Qu’est-ce qui retient donc ces hommes de passer à l’acte ? C’est la peur des représailles, pas le respect du consentement ni des femmes. « Quand on ne vous touche pas, c’est uniquement parce que la loi l’interdit. [...] Oui : la peur de la prison ferme retient les hommes d’agresser sexuellement toutes les femmes qui leur plaisent. »


Beigbeder affirme que le mariage, la religion et la pornographie sont d’autres préventifs au viol : « Un des meilleurs systèmes inventés pour encadrer la folie des hommes s’appelle le mariage. Le mariage permet de canaliser cette cavalcade sexuelle. Un homme maqué est structuré. Il cesse de désirer tous azimuts. » ; « L’autre mot pour désigner un homme déconstruit est : un mari. » ; « Toutes les religions sont également des tentatives pour contenir la brutalité du désir masculin. “Tu ne convoiteras pas la femme de ton ami”, “Tu ne commettras point l’adultère”, “Tu cesseras de pécho tout ce qui bouge”, “On ne te verra plus aux soirées”. Chaque religion a son vocabulaire pour censurer notre désir effrayant. Toutes les religions ont été créées pour empêcher que le désir masculin ne détruise irrémédiablement toute l’humanité. » ; « Autre remède au désir infernal : le porno gratuit accessible à tous sur internet ». Ainsi pour qu’un homme se retienne de se jeter sur une femme, il faudrait qu’il soit soumis à une instance supérieure (la justice, le mariage, la religion) ou qu’il puisse décharger autrement ses “pulsions” d’une manière qui soit socialement acceptable (le porno).


« J’ai une chance, c’est que mon désir est incompatible avec le viol. En effet, depuis toujours et sans doute par instinct de survie, une jolie fille qui me dit non devient laide. La non-réciprocité de mon désir est si vexante qu’elle abolit mon envie. Je préfère bouder qu’insister. Un refus me rend impuissant. »


S’il est sensé qu’un refus entraîne la descente du désir, il est intéressant de voir que chez Beigbeder, elle se traduit malgré tout par une vexation. C’est une nouvelle fois une question d’ego qui se joue ici : si l’on se vexe, c’est que l’on considère qu’il y a une forme d’injustice. De la même manière, c’est l’ego qui joue beaucoup dans la séduction, quitte à s’imaginer des choses : « Le plus amusant exercice consiste, avec les très jolies qui savent à quel point je les admire, à les observer jouer avec mon admiration comme un chat avec une souris : elles me tuent lentement, maintiennent mon désir en vie pour mieux me garder à leur botte, me rejettent sans trop de cruauté pour que je continue à mendier. »

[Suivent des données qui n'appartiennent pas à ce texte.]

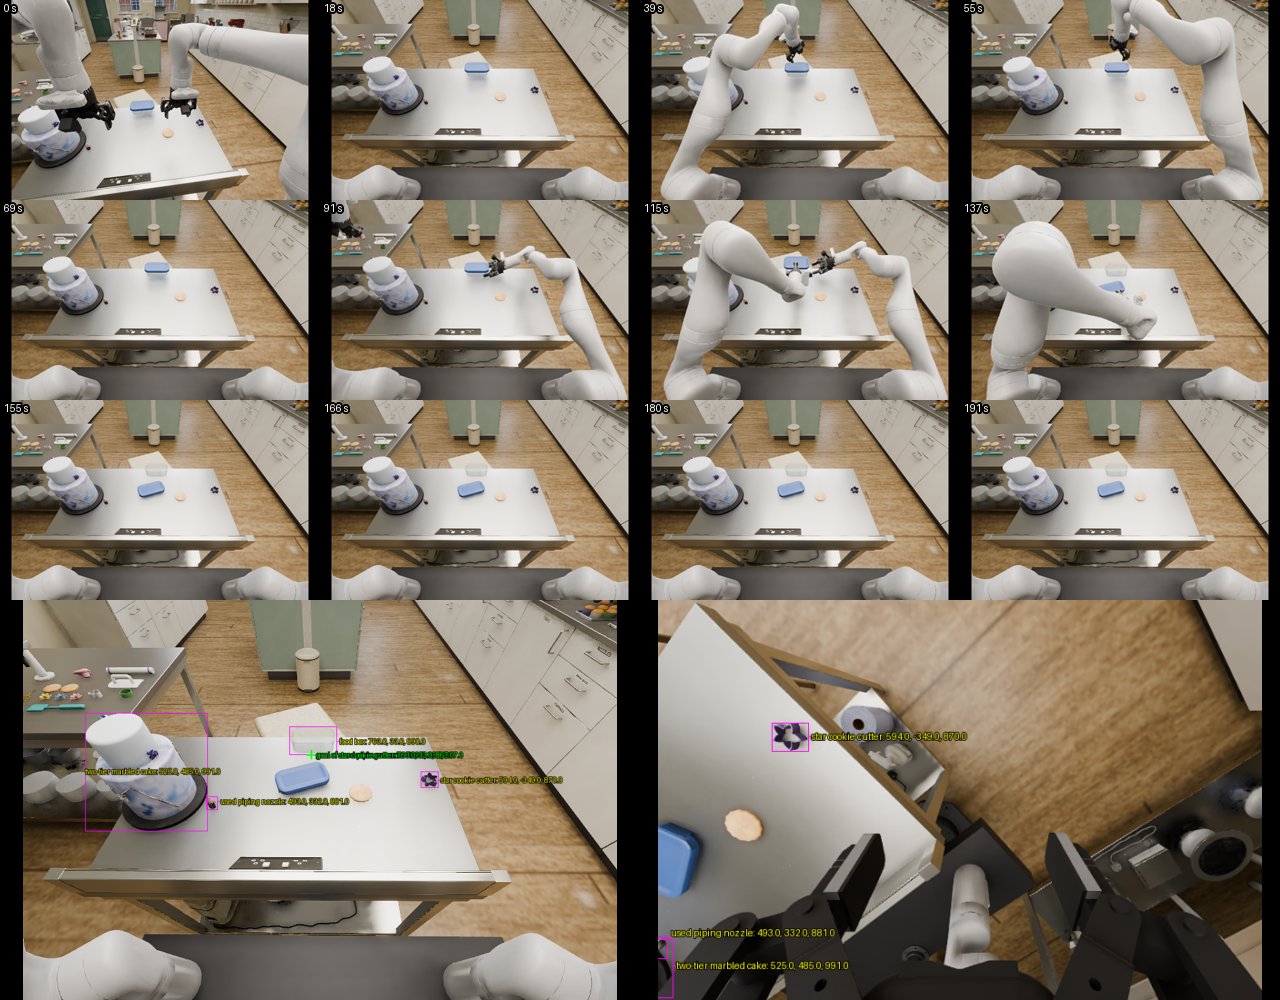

« Si je réalisais mon désir, je serais tout le temps tout nu dans la rue en train de me frotter sur des inconnues comme un caniche. »



Beigbeder présente donc une image de l’homme hétérosexuel comme débordant de désir, un désir qu’il dit effrayant car sans cesse prêt à s’extérioriser. En découle selon lui des conséquences inévitables telles que l’objectivation de la femme qui se trouve au fondement de la culture du viol. Ainsi s’il dit : « Je ne me sens rien qu’un homme, un pauvre mec qui veut humblement aimer et être aimé par l’autre sexe, […] aimer sans être dénoncé » ; il semble important de rappeler qu’aimer, c’est laisser le choix.




L’hétérosexualité comme figure de proue du patriarcat.


J’évoquais plus haut la réciprocité de l’hétérosexualité qui concerne de moitié les femmes hétérosexuelles. On a vu que pour Beigbeder, ce sont les hommes qui sont victimes de l’hétérosexualité. Si des enjeux de domination s’y jouent bel et bien, c’est en tant qu’elle est une institution du système patriarcal.


Beigbeder pose la question « L’hétérosexualité est-elle un paternalisme déguisé en pornographie ? ». Plutôt qu’y répondre sérieusement, ce qui aurait pourtant été très intéressant, il poursuit : « [L’hétérosexualité est-elle] une condescendance consistant à rabaisser des êtres supérieurs en les imaginant tout le temps à quatre pattes et tirant la langue ? Sous prétexte de vous dresser un autel d’adoration, une créature velue se prosterne devant la beauté absolue des déesses qui sont responsables de la surpopulation planétaire. » Au-delà de l’image encore une fois sexualisée de la femme, rappelons à cette occasion que le féminisme milite pour l’égalité entre hommes et femmes et que rares sont ceux qui ont pensé que les femmes étaient des êtres supérieurs. Ce n’est certainement pas ce que reflète la réalité des faits, qui est celle du patriarcat.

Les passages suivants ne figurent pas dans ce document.